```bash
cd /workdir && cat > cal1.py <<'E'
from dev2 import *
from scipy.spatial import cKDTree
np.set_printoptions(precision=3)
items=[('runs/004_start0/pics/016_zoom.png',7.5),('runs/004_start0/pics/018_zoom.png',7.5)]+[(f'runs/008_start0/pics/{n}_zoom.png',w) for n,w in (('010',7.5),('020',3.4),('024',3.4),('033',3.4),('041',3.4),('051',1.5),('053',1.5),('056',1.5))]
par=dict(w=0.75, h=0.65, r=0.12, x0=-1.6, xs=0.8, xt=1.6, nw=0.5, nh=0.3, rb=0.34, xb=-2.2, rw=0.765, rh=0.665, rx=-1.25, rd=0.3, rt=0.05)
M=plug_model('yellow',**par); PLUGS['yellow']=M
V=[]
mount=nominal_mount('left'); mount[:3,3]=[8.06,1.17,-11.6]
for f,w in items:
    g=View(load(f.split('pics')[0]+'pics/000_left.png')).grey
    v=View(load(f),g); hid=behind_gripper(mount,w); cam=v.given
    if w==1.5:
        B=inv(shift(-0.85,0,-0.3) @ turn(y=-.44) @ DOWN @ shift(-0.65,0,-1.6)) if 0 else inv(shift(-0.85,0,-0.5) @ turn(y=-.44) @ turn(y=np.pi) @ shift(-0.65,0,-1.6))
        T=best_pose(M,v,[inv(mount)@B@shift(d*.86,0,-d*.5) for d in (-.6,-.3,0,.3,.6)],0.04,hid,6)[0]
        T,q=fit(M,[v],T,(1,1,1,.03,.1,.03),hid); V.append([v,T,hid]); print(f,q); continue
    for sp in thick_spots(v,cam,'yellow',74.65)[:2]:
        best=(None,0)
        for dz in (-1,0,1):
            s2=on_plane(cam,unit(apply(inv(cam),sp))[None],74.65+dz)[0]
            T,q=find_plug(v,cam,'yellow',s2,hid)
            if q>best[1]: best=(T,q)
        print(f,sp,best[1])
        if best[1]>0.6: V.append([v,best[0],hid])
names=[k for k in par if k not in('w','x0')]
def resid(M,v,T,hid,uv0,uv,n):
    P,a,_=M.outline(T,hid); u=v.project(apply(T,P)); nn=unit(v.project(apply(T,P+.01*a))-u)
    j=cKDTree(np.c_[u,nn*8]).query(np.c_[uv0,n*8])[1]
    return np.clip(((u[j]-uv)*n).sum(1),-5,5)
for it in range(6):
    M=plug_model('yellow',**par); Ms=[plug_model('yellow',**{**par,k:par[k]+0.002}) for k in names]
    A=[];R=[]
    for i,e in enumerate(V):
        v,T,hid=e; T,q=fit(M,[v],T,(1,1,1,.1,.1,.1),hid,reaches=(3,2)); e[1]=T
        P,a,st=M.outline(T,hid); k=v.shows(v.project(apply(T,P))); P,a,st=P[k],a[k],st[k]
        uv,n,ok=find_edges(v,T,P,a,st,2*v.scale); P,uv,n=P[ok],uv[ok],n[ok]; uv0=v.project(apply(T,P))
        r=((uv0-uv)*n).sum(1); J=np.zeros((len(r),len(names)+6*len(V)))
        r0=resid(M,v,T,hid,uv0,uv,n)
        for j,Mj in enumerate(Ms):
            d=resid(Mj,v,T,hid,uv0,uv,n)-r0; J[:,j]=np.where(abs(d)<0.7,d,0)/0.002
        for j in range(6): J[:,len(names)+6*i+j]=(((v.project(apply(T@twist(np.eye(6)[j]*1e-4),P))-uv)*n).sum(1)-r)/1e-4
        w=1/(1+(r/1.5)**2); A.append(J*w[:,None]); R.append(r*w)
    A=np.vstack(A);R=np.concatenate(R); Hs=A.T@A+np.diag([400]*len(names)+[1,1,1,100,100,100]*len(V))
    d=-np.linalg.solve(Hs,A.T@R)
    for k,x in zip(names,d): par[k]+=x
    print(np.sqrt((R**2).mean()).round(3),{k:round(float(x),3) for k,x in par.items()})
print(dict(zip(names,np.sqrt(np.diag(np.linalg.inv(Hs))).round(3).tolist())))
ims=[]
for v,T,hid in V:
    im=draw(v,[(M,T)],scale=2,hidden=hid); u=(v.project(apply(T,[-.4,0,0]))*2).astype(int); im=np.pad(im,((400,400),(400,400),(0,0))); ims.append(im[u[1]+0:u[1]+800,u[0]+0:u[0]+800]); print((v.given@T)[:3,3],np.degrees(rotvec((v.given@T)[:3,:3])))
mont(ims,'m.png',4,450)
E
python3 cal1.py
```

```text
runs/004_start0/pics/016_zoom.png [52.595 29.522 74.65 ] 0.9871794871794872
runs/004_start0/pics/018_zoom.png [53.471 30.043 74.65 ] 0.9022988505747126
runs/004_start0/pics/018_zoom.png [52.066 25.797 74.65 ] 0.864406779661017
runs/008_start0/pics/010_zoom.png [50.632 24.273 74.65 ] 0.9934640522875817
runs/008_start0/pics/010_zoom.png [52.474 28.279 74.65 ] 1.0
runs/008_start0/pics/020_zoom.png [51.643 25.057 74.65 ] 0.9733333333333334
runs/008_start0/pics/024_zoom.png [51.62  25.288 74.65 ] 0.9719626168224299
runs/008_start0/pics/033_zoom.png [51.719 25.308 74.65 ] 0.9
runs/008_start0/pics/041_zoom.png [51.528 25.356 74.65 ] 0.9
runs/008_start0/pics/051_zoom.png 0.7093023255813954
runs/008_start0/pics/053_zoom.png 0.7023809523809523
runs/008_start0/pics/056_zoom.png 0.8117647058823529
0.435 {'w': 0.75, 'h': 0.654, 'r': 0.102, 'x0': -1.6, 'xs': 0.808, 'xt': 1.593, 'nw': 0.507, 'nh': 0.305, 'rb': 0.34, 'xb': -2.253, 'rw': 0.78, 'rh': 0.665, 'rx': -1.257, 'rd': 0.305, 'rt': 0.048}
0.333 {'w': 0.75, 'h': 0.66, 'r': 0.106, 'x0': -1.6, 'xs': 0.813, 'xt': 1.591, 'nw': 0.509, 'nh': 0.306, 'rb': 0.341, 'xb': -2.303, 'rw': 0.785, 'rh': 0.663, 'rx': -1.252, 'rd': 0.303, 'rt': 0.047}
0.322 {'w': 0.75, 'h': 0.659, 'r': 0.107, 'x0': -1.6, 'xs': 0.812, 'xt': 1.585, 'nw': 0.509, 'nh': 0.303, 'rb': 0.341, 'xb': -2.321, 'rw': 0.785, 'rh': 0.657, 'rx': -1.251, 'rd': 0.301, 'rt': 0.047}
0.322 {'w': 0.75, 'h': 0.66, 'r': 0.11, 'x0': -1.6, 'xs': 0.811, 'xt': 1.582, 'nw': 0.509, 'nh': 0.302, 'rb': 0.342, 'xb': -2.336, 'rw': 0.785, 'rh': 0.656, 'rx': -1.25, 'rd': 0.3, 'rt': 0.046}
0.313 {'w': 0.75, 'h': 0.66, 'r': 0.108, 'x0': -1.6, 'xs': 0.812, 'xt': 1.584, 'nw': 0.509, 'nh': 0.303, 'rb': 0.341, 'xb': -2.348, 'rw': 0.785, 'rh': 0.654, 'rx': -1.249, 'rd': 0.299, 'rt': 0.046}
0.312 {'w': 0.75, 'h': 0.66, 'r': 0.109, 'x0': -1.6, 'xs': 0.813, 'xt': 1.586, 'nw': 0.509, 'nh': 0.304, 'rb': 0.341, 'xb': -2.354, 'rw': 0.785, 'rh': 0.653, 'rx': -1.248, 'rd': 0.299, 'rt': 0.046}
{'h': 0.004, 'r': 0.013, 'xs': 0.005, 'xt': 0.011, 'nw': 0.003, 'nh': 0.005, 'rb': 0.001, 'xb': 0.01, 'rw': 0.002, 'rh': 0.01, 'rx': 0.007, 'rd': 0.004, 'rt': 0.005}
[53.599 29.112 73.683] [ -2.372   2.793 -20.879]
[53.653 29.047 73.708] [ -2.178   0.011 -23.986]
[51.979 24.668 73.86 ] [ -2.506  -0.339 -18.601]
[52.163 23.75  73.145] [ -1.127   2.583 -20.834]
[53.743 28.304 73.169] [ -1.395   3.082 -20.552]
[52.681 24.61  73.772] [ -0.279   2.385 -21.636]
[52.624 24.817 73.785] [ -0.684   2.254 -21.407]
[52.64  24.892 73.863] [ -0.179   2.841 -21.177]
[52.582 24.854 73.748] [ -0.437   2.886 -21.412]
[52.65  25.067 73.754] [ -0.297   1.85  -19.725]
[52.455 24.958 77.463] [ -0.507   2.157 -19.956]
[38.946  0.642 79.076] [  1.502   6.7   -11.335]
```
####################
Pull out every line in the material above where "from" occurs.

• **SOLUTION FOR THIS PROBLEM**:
from dev2 import *
from scipy.spatial import cKDTree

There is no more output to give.